By Masaki Kondo and Patrick Rial
Jan. 31 (Bloomberg) -- Japanese stocks dropped after growth slowed in the U.S., the world's biggest economy, and Standard & Poor's slashed ratings on subprime mortgage securities, raising concern banks will be forced to report more investment losses.
Canon Inc., which forecast its slowest annual profit growth this decade, plunged by the most in five months. Mitsubishi UFJ Financial Group Inc. fell for second day.
The U.S. economy grew 0.6 percent in the fourth quarter, falling from 4.9 percent in the prior three months and the slowest since the first quarter of last year. S&P lowered its credit rating on $270.1 billion of subprime mortgage bonds and said it may cut an equivalent amount of collateralized debt obligations.
``Investors were jolted back to the reality that economic growth is weakening,'' said Yoji Takeda, who oversees $1.1 billion at RBC Investment (Asia) Ltd. in Hong Kong. ``There's no end in sight yet to the subprime problem and it's unclear to what extent banks will post losses.''
The Nikkei 225 Stock Average lost 169.27, or 1.3 percent, to 13,175.76 as of 9:51 a.m. in Tokyo, while the broader Topix index retreated 21.36, or 1.6 percent, to 1,298.75.
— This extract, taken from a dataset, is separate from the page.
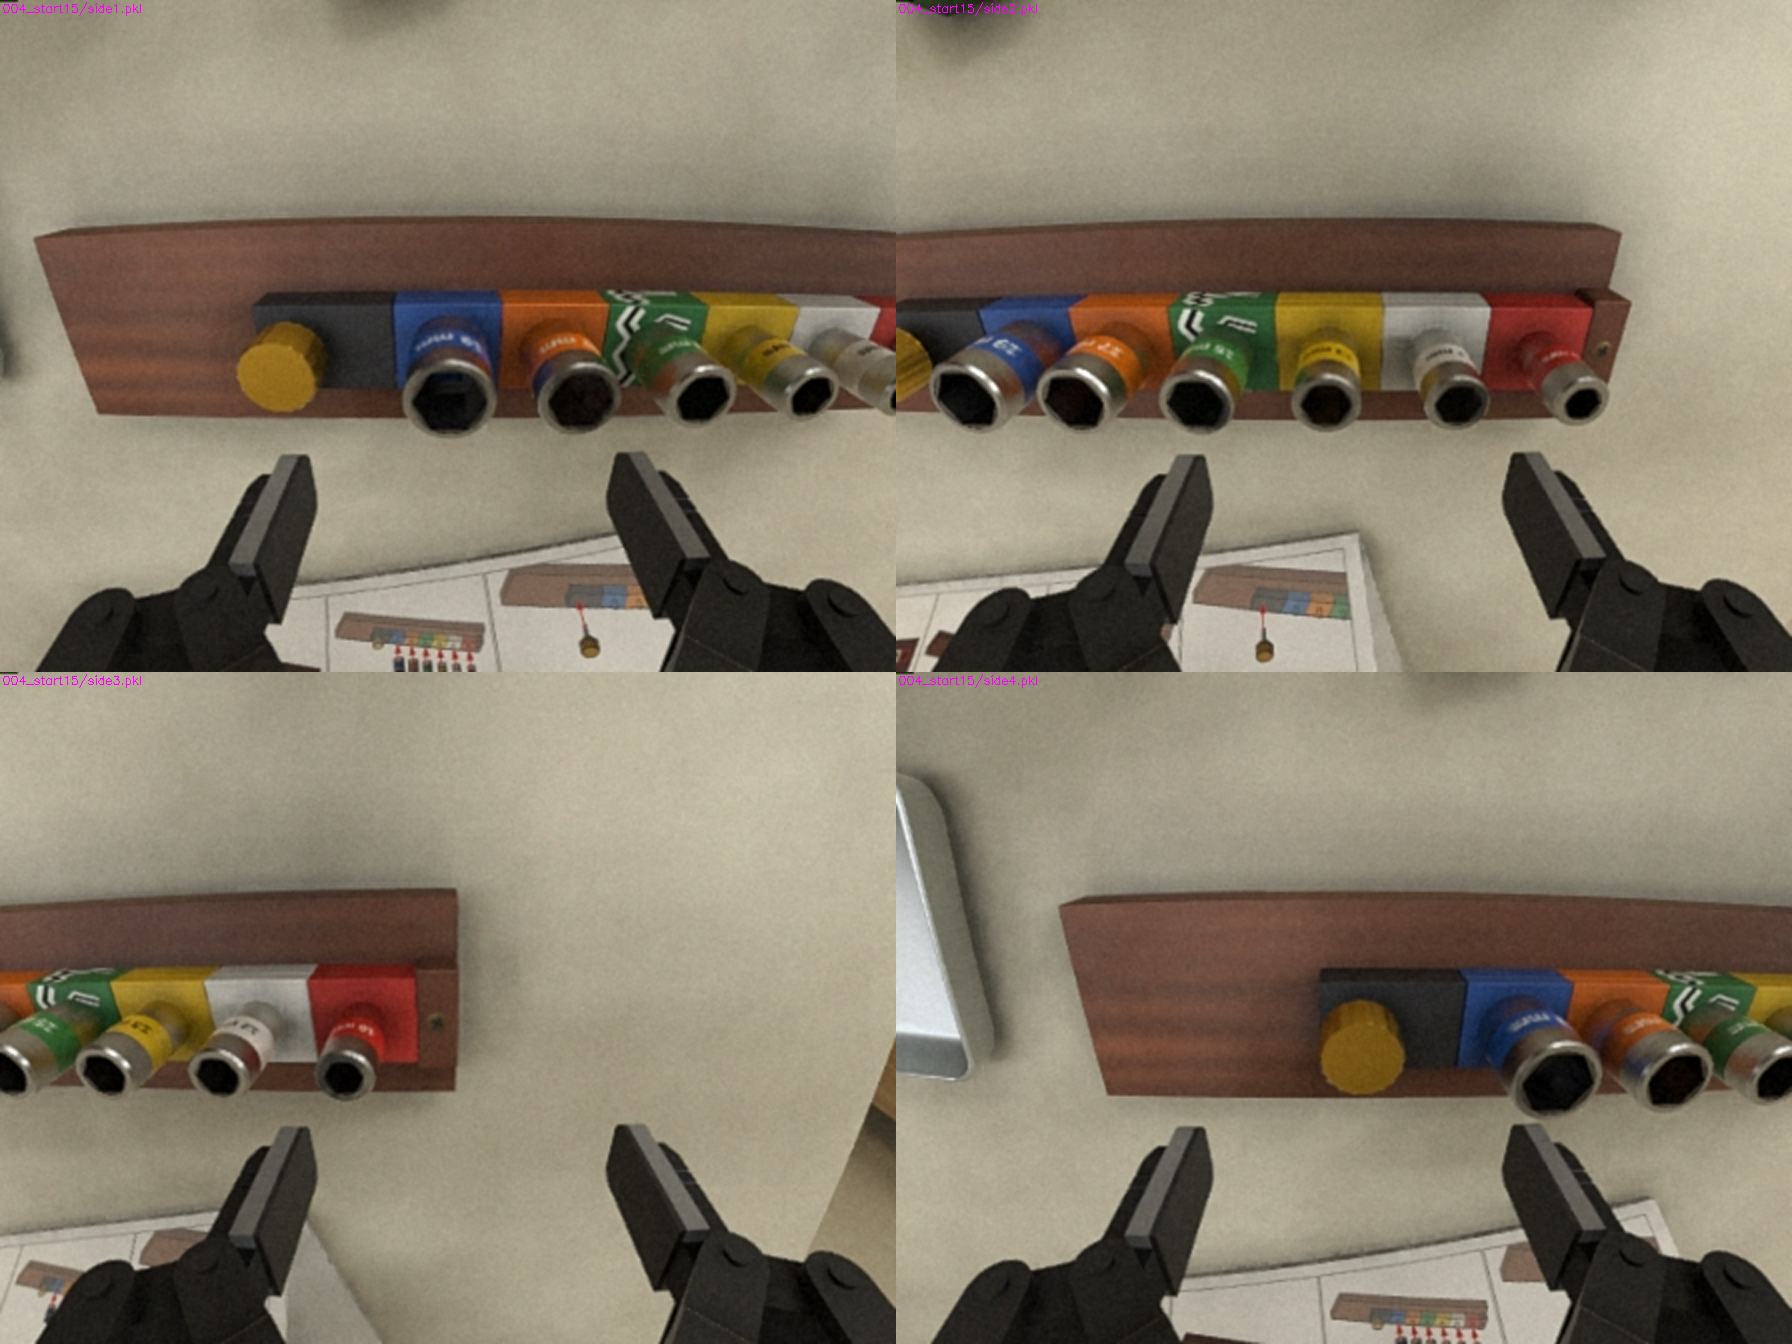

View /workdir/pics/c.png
Shares of companies relying on overseas sales also fell after the yen strengthened against the dollar to as high as 106.03 from 106.84 yesterday, after the U.S. Federal Reserve cut its benchmark interest rate by half a point to 3 percent.
The Nikkei has lost 14 percent in January and the Topix has dropped 12 percent, the worst month for both since Aug. 1998.
Nikkei futures expiring in March slumped 1.6 percent to 13,200 in Osaka and fell 1.5 percent to 13,200 in Singapore.